In your name, I thank all of the foreigners who have come to share
this special moment with us. Thanks and welcome. Welcome to Her
Excellency the Honourable Michaelle Jean, governor-general of Canada.
[Applause]
Welcome to His Excellency, the Very Honourable Perry Christie, prime
minister of The Bahamas; His Excellency Richard Tauwhare, governor
of
Turks and Caicos; His Excellency Jose Alencar, vice-president of
Brazil; His Excellency Jose Vicente Rangel Veca, vice-president
of
Venezuela; His Excellency Dr Michael Eugene Misick, prime minister
of
Turks and Caicos; Mr Philippe Douste Blazy, foreign minister of
France; Mr Carlos Morales Troncoso, foreign minister of the Dominican
Republic; Mr Bernandino Leon, foreign minister of Spain; Mr Jeb
Bush,
governor of the State of Florida; His Excellency Jose Miguel Insulza,
secretary-general of the OAS. [Applause after each name]
Welcome to all other representatives of peasants, presidents, and
heads of governments; the representatives of foreign parliaments;
and
representatives of international organizations. [Applause]
A special welcome to the representative of the Pope. [Applause]
On behalf of the Haitian people, I greet the peoples of all other
countries, especially our Dominican sisters and brothers, our
neighbours. [Applause] Peace for all peoples living on earth; peace
between the two peoples living on the island, Dominicans and
Haitians. [Applause] Peace among you, children of Haiti who are
living in Haiti or abroad.
President Boniface Alexandre, Prime Minister Gerard Latortue, cabinet
members [applause], you have done everything you could so Haiti
could
get to this point.

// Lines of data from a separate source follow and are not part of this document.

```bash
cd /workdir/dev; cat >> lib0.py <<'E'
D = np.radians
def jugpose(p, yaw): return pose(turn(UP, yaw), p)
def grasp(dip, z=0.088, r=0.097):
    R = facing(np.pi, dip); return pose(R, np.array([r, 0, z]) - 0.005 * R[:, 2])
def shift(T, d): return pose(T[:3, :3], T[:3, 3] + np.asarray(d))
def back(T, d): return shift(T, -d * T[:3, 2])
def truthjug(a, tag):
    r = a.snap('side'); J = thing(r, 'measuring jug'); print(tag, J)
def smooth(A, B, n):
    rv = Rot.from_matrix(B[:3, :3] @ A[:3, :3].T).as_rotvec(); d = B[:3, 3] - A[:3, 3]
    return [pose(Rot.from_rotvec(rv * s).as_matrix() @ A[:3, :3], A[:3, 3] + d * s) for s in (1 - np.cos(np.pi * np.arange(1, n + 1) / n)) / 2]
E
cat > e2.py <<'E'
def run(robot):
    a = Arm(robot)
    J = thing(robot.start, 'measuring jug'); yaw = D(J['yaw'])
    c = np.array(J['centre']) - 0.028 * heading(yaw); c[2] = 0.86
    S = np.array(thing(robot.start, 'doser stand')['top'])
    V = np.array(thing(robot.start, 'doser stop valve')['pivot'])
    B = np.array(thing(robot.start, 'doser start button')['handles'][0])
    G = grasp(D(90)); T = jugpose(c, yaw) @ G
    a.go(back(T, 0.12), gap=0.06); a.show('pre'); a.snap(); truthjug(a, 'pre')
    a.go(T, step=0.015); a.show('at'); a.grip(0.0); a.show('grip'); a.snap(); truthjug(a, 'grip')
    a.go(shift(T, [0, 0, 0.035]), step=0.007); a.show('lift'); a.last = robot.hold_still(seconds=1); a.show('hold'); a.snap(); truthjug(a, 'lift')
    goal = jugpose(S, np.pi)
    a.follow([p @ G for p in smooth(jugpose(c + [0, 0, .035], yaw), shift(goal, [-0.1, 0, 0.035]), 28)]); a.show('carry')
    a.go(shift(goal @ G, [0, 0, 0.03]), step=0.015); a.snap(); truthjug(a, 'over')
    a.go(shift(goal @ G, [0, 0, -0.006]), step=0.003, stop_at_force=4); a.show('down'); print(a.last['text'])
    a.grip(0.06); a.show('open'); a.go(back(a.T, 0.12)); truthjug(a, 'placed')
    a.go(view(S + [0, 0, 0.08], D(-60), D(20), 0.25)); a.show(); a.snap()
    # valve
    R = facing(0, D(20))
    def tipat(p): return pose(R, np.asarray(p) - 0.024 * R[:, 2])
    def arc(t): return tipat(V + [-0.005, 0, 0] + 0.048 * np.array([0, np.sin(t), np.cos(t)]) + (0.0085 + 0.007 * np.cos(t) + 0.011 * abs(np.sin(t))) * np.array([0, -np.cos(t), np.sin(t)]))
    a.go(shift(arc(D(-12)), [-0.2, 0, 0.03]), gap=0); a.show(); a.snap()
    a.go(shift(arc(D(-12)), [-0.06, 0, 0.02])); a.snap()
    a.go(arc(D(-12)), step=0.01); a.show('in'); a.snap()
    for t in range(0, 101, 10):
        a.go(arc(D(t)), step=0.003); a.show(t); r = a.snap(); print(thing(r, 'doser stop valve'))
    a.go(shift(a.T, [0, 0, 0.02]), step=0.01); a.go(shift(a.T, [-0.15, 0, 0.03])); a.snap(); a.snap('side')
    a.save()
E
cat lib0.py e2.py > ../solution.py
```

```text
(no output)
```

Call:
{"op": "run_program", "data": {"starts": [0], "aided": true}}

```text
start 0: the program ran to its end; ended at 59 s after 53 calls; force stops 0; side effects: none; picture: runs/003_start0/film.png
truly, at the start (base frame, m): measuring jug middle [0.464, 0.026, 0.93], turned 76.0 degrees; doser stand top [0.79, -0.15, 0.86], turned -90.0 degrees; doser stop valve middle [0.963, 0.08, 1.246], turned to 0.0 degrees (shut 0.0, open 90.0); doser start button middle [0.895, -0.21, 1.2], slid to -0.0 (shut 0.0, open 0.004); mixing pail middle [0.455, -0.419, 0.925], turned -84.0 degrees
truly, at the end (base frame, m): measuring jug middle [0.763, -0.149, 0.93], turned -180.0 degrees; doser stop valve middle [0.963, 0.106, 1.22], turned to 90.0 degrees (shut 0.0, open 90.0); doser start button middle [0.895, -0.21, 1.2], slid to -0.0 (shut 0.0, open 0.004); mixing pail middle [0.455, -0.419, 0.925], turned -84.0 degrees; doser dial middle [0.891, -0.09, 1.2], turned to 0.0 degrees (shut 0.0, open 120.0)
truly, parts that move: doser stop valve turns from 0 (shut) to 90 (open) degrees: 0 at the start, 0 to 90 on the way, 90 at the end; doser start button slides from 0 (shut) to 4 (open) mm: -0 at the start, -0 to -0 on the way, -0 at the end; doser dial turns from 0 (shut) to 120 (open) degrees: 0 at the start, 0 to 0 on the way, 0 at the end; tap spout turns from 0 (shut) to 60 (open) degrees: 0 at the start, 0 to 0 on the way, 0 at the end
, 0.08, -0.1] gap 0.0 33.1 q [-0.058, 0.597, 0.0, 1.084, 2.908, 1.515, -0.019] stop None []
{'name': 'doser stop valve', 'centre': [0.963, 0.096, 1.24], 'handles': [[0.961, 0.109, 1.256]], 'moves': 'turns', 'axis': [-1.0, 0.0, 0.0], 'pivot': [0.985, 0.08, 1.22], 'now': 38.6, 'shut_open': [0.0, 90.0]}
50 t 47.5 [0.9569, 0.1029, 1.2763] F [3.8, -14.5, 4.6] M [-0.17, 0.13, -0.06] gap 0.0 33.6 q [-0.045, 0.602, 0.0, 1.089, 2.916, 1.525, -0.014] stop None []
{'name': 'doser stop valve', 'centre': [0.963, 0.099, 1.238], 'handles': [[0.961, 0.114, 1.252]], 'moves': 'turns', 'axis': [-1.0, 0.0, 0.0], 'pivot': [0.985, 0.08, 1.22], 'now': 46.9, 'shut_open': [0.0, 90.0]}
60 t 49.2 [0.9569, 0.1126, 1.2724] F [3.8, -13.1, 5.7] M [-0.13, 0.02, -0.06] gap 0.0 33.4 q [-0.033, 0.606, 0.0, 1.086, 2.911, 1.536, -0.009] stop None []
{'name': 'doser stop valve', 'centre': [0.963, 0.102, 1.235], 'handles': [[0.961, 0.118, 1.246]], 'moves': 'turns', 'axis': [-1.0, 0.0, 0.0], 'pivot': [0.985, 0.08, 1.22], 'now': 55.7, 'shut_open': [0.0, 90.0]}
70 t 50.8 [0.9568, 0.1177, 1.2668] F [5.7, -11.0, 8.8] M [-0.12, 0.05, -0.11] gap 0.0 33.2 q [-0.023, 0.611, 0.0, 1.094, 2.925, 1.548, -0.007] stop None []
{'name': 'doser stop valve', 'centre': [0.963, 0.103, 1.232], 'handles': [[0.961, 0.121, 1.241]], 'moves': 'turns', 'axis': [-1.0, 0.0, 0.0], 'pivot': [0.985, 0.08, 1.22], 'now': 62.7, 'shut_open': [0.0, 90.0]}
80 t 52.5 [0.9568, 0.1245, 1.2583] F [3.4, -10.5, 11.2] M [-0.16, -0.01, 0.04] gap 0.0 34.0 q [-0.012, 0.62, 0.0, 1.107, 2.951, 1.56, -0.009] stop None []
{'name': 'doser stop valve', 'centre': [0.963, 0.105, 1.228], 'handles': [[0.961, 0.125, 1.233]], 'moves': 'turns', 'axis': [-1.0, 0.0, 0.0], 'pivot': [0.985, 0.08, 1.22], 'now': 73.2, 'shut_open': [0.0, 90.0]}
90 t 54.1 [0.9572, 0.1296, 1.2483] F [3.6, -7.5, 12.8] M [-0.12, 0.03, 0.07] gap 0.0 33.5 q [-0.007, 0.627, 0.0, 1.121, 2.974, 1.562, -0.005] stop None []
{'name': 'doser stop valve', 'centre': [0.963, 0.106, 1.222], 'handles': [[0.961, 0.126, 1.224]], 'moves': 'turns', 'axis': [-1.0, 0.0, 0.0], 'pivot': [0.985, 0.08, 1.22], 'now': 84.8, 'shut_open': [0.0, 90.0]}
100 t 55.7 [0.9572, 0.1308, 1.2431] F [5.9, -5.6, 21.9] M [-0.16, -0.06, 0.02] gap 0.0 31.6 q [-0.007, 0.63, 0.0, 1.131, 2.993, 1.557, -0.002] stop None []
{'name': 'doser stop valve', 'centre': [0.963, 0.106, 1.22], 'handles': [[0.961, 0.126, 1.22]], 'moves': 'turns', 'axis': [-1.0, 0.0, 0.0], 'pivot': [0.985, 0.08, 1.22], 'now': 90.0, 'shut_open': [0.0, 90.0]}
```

It was not easy, but we got there. [Applause]
Members of the Provisional Electoral Council, your job was not easy,
either. Since 1987, elections in Haiti have been trouble. The first
one ended in blood. Most of the others ended in challenges. These
elections also had their problems, but everybody acknowledges that
there was no violence. The people participated en masse, and
everybody acknowledges the results. [Applause]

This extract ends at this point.